A pequena Sofia Marques tinha 9 meses quando uma avalanche de lama com rejeito de minério de ferro invadiu sua cidade, a mineira Barra Longa, na madrugada de 6 de novembro de 2015. Dois anos depois, ela vive à base de antialérgicos, corticoides e broncodilatadores e sente uma dor forte na perna que os médicos não conseguem explicar.
Ao contrário do que aconteceu com os distritos rurais de Bento Rodrigues e Paracatu, cujos moradores foram transferidos para Mariana depois que seus vilarejos foram soterrados pelo rompimento da barragem da mineradora Samarco, em Barra Longa os atingidos, em sua maioria, não foram desalojados. Eles permaneceram na cidade durante sua reconstrução.

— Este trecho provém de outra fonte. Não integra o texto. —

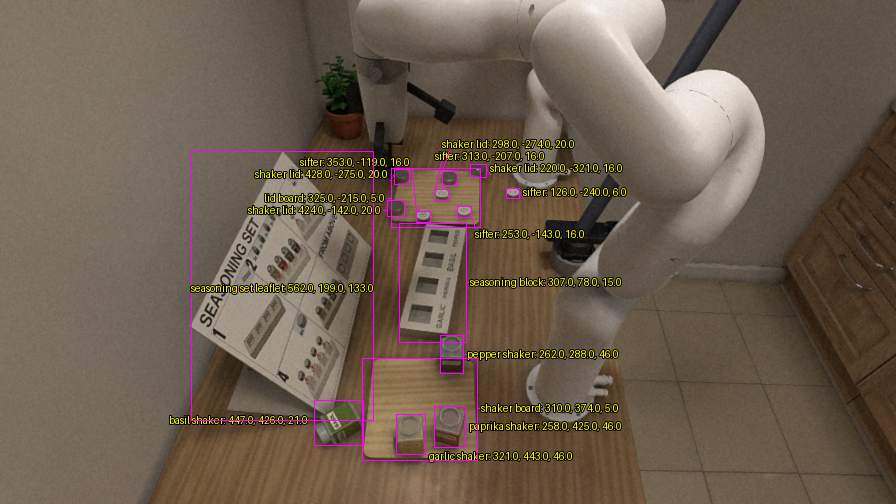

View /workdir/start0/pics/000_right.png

Parte da lama foi removida no decorrer de um ano após o desastre, parte foi aterrada no campo de futebol e no parque de exposições, parte virou bloquete de calçamento e parte secou, virou pó e se espalhou pela cidade com o fluxo de caminhões e veículos pesados.
Desde o desastre, os corredores da Unidade de Pronto Atendimento (UPA) e da Policlínica estão repletos de casos de alergias de pele e de doenças respiratórias. Como não há médicos especialistas nessas áreas na cidade de 6,2 mil habitantes, muitos casos são encaminhados para Ponte Nova, a 60 quilômetros.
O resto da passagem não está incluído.